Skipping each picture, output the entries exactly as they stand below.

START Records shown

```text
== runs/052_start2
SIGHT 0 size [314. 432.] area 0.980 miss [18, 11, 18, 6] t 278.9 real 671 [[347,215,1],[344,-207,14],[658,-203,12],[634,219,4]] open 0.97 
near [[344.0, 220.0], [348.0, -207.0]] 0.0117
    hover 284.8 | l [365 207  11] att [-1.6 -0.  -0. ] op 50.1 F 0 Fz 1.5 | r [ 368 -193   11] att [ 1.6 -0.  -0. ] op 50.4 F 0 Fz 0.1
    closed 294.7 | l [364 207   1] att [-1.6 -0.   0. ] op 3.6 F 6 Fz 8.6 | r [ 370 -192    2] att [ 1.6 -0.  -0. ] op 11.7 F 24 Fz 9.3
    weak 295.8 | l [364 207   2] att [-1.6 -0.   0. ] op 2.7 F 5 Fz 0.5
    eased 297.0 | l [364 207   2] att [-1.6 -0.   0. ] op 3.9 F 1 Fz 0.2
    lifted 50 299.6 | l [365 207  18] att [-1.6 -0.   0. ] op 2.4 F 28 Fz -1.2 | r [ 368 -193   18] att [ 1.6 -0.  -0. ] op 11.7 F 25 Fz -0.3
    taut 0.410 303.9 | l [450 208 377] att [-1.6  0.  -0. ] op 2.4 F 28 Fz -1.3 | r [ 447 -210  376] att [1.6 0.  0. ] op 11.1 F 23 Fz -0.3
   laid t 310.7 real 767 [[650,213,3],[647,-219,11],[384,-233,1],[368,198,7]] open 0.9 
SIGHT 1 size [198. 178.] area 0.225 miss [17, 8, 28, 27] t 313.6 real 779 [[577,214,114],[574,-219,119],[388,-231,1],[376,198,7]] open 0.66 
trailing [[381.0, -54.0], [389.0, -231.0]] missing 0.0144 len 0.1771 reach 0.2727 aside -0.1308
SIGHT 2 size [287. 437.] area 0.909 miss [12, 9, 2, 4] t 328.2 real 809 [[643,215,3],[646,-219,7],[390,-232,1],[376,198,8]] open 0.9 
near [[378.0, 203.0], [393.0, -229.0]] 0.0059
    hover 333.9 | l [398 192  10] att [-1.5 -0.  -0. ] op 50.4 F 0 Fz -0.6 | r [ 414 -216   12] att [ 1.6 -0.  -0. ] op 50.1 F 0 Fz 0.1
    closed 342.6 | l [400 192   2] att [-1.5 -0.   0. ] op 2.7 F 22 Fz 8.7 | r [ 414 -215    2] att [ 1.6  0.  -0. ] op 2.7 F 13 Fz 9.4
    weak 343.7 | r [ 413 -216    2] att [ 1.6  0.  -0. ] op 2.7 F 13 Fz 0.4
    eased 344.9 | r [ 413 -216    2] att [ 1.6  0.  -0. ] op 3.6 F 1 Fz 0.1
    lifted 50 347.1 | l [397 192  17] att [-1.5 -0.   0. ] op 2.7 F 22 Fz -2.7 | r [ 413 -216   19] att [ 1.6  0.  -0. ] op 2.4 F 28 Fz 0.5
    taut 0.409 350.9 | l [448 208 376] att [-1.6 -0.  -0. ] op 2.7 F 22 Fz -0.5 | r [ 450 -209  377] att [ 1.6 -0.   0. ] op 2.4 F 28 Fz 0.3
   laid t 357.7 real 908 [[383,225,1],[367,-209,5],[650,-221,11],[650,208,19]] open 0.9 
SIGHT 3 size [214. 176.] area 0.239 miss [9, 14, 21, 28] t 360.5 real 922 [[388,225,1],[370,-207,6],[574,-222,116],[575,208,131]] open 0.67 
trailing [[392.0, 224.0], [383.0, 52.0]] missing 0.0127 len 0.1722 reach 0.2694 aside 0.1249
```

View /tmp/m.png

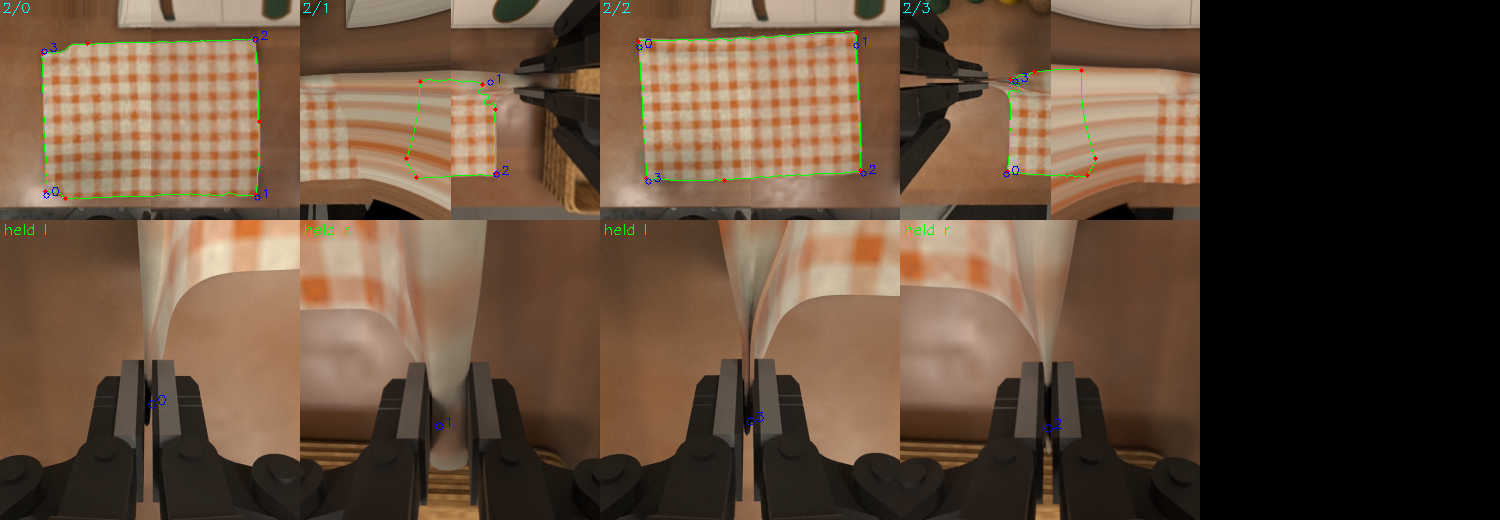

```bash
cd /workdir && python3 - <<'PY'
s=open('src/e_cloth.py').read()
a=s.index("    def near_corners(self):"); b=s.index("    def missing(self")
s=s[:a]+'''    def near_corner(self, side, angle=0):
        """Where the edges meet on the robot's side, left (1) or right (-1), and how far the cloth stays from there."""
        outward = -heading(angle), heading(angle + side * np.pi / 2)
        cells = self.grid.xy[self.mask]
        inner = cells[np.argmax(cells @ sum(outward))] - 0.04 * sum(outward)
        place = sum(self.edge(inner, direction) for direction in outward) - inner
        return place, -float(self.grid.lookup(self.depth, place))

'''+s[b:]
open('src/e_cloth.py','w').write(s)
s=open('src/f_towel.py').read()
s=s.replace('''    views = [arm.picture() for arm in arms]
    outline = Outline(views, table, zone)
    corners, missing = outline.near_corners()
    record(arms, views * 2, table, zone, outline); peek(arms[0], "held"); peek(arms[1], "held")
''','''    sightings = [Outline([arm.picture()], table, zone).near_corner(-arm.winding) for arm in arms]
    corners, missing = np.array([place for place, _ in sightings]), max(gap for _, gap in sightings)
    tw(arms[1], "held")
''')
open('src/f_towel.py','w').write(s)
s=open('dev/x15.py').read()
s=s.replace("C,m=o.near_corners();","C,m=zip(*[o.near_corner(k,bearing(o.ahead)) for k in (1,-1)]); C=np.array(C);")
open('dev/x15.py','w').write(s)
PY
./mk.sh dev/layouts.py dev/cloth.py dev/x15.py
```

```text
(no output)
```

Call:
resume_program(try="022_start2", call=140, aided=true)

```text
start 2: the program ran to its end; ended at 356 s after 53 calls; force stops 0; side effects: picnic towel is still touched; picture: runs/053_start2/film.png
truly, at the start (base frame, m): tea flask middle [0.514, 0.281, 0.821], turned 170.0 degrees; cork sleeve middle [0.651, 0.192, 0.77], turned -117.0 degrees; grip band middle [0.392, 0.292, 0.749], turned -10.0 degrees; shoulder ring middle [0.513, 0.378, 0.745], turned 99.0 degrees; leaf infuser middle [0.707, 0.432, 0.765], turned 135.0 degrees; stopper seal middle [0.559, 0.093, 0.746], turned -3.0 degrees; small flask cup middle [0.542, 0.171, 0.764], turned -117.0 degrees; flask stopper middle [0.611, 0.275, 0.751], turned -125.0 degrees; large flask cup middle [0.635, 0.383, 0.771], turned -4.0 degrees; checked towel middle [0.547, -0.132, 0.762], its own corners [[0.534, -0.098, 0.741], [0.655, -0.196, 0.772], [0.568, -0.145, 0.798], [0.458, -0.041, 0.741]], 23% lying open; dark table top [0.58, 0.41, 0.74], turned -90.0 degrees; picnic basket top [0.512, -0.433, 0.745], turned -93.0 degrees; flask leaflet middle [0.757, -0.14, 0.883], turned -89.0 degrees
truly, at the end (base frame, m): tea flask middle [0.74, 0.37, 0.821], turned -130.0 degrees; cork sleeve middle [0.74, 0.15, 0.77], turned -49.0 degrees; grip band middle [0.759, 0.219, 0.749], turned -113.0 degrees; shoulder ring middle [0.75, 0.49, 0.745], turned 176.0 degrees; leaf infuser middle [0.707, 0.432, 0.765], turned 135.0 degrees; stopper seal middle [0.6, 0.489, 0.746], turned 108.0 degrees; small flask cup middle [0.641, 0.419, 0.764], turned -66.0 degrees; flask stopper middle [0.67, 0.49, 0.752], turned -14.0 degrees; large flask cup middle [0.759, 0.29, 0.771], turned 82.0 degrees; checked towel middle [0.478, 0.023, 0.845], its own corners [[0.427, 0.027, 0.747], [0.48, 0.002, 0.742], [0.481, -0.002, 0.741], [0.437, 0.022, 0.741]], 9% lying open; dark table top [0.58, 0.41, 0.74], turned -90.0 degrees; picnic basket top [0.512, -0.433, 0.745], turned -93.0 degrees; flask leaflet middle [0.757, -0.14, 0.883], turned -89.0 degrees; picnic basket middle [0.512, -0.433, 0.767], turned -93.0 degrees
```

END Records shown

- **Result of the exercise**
```text
== runs/052_start2
SIGHT 0 size [314. 432.] area 0.980 miss [18, 11, 18, 6] t 278.9 real 671 [[347,215,1],[344,-207,14],[658,-203,12],[634,219,4]] open 0.97 
near [[344.0, 220.0], [348.0, -207.0]] 0.0117
    hover 284.8 | l [365 207  11] att [-1.6 -0.  -0. ] op 50.1 F 0 Fz 1.5 | r [ 368 -193   11] att [ 1.6 -0.  -0. ] op 50.4 F 0 Fz 0.1
    closed 294.7 | l [364 207   1] att [-1.6 -0.   0. ] op 3.6 F 6 Fz 8.6 | r [ 370 -192    2] att [ 1.6 -0.  -0. ] op 11.7 F 24 Fz 9.3
    weak 295.8 | l [364 207   2] att [-1.6 -0.   0. ] op 2.7 F 5 Fz 0.5
    eased 297.0 | l [364 207   2] att [-1.6 -0.   0. ] op 3.9 F 1 Fz 0.2
    lifted 50 299.6 | l [365 207  18] att [-1.6 -0.   0. ] op 2.4 F 28 Fz -1.2 | r [ 368 -193   18] att [ 1.6 -0.  -0. ] op 11.7 F 25 Fz -0.3
    taut 0.410 303.9 | l [450 208 377] att [-1.6  0.  -0. ] op 2.4 F 28 Fz -1.3 | r [ 447 -210  376] att [1.6 0.  0. ] op 11.1 F 23 Fz -0.3
   laid t 310.7 real 767 [[650,213,3],[647,-219,11],[384,-233,1],[368,198,7]] open 0.9 
SIGHT 1 size [198. 178.] area 0.225 miss [17, 8, 28, 27] t 313.6 real 779 [[577,214,114],[574,-219,119],[388,-231,1],[376,198,7]] open 0.66 
trailing [[381.0, -54.0], [389.0, -231.0]] missing 0.0144 len 0.1771 reach 0.2727 aside -0.1308
SIGHT 2 size [287. 437.] area 0.909 miss [12, 9, 2, 4] t 328.2 real 809 [[643,215,3],[646,-219,7],[390,-232,1],[376,198,8]] open 0.9 
near [[378.0, 203.0], [393.0, -229.0]] 0.0059
    hover 333.9 | l [398 192  10] att [-1.5 -0.  -0. ] op 50.4 F 0 Fz -0.6 | r [ 414 -216   12] att [ 1.6 -0.  -0. ] op 50.1 F 0 Fz 0.1
    closed 342.6 | l [400 192   2] att [-1.5 -0.   0. ] op 2.7 F 22 Fz 8.7 | r [ 414 -215    2] att [ 1.6  0.  -0. ] op 2.7 F 13 Fz 9.4
    weak 343.7 | r [ 413 -216    2] att [ 1.6  0.  -0. ] op 2.7 F 13 Fz 0.4
    eased 344.9 | r [ 413 -216    2] att [ 1.6  0.  -0. ] op 3.6 F 1 Fz 0.1
    lifted 50 347.1 | l [397 192  17] att [-1.5 -0.   0. ] op 2.7 F 22 Fz -2.7 | r [ 413 -216   19] att [ 1.6  0.  -0. ] op 2.4 F 28 Fz 0.5
    taut 0.409 350.9 | l [448 208 376] att [-1.6 -0.  -0. ] op 2.7 F 22 Fz -0.5 | r [ 450 -209  377] att [ 1.6 -0.   0. ] op 2.4 F 28 Fz 0.3
   laid t 357.7 real 908 [[383,225,1],[367,-209,5],[650,-221,11],[650,208,19]] open 0.9 
SIGHT 3 size [214. 176.] area 0.239 miss [9, 14, 21, 28] t 360.5 real 922 [[388,225,1],[370,-207,6],[574,-222,116],[575,208,131]] open 0.67 
trailing [[392.0, 224.0], [383.0, 52.0]] missing 0.0127 len 0.1722 reach 0.2694 aside 0.1249
```

View /tmp/m.png


```bash
cd /workdir && python3 - <<'PY'
s=open('src/e_cloth.py').read()
a=s.index("    def near_corners(self):"); b=s.index("    def missing(self")
s=s[:a]+'''    def near_corner(self, side, angle=0):
        """Where the edges meet on the robot's side, left (1) or right (-1), and how far the cloth stays from there."""
        outward = -heading(angle), heading(angle + side * np.pi / 2)
        cells = self.grid.xy[self.mask]
        inner = cells[np.argmax(cells @ sum(outward))] - 0.04 * sum(outward)
        place = sum(self.edge(inner, direction) for direction in outward) - inner
        return place, -float(self.grid.lookup(self.depth, place))

'''+s[b:]
open('src/e_cloth.py','w').write(s)
s=open('src/f_towel.py').read()
s=s.replace('''    views = [arm.picture() for arm in arms]
    outline = Outline(views, table, zone)
    corners, missing = outline.near_corners()
    record(arms, views * 2, table, zone, outline); peek(arms[0], "held"); peek(arms[1], "held")
''','''    sightings = [Outline([arm.picture()], table, zone).near_corner(-arm.winding) for arm in arms]
    corners, missing = np.array([place for place, _ in sightings]), max(gap for _, gap in sightings)
    tw(arms[1], "held")
''')
open('src/f_towel.py','w').write(s)
s=open('dev/x15.py').read()
s=s.replace("C,m=o.near_corners();","C,m=zip(*[o.near_corner(k,bearing(o.ahead)) for k in (1,-1)]); C=np.array(C);")
open('dev/x15.py','w').write(s)
PY
./mk.sh dev/layouts.py dev/cloth.py dev/x15.py
```

```text
(no output)
```

Call:
resume_program(try="022_start2", call=140, aided=true)

```text
start 2: the program ran to its end; ended at 356 s after 53 calls; force stops 0; side effects: picnic towel is still touched; picture: runs/053_start2/film.png
truly, at the start (base frame, m): tea flask middle [0.514, 0.281, 0.821], turned 170.0 degrees; cork sleeve middle [0.651, 0.192, 0.77], turned -117.0 degrees; grip band middle [0.392, 0.292, 0.749], turned -10.0 degrees; shoulder ring middle [0.513, 0.378, 0.745], turned 99.0 degrees; leaf infuser middle [0.707, 0.432, 0.765], turned 135.0 degrees; stopper seal middle [0.559, 0.093, 0.746], turned -3.0 degrees; small flask cup middle [0.542, 0.171, 0.764], turned -117.0 degrees; flask stopper middle [0.611, 0.275, 0.751], turned -125.0 degrees; large flask cup middle [0.635, 0.383, 0.771], turned -4.0 degrees; checked towel middle [0.547, -0.132, 0.762], its own corners [[0.534, -0.098, 0.741], [0.655, -0.196, 0.772], [0.568, -0.145, 0.798], [0.458, -0.041, 0.741]], 23% lying open; dark table top [0.58, 0.41, 0.74], turned -90.0 degrees; picnic basket top [0.512, -0.433, 0.745], turned -93.0 degrees; flask leaflet middle [0.757, -0.14, 0.883], turned -89.0 degrees
truly, at the end (base frame, m): tea flask middle [0.74, 0.37, 0.821], turned -130.0 degrees; cork sleeve middle [0.74, 0.15, 0.77], turned -49.0 degrees; grip band middle [0.759, 0.219, 0.749], turned -113.0 degrees; shoulder ring middle [0.75, 0.49, 0.745], turned 176.0 degrees; leaf infuser middle [0.707, 0.432, 0.765], turned 135.0 degrees; stopper seal middle [0.6, 0.489, 0.746], turned 108.0 degrees; small flask cup middle [0.641, 0.419, 0.764], turned -66.0 degrees; flask stopper middle [0.67, 0.49, 0.752], turned -14.0 degrees; large flask cup middle [0.759, 0.29, 0.771], turned 82.0 degrees; checked towel middle [0.478, 0.023, 0.845], its own corners [[0.427, 0.027, 0.747], [0.48, 0.002, 0.742], [0.481, -0.002, 0.741], [0.437, 0.022, 0.741]], 9% lying open; dark table top [0.58, 0.41, 0.74], turned -90.0 degrees; picnic basket top [0.512, -0.433, 0.745], turned -93.0 degrees; flask leaflet middle [0.757, -0.14, 0.883], turned -89.0 degrees; picnic basket middle [0.512, -0.433, 0.767], turned -93.0 degrees
```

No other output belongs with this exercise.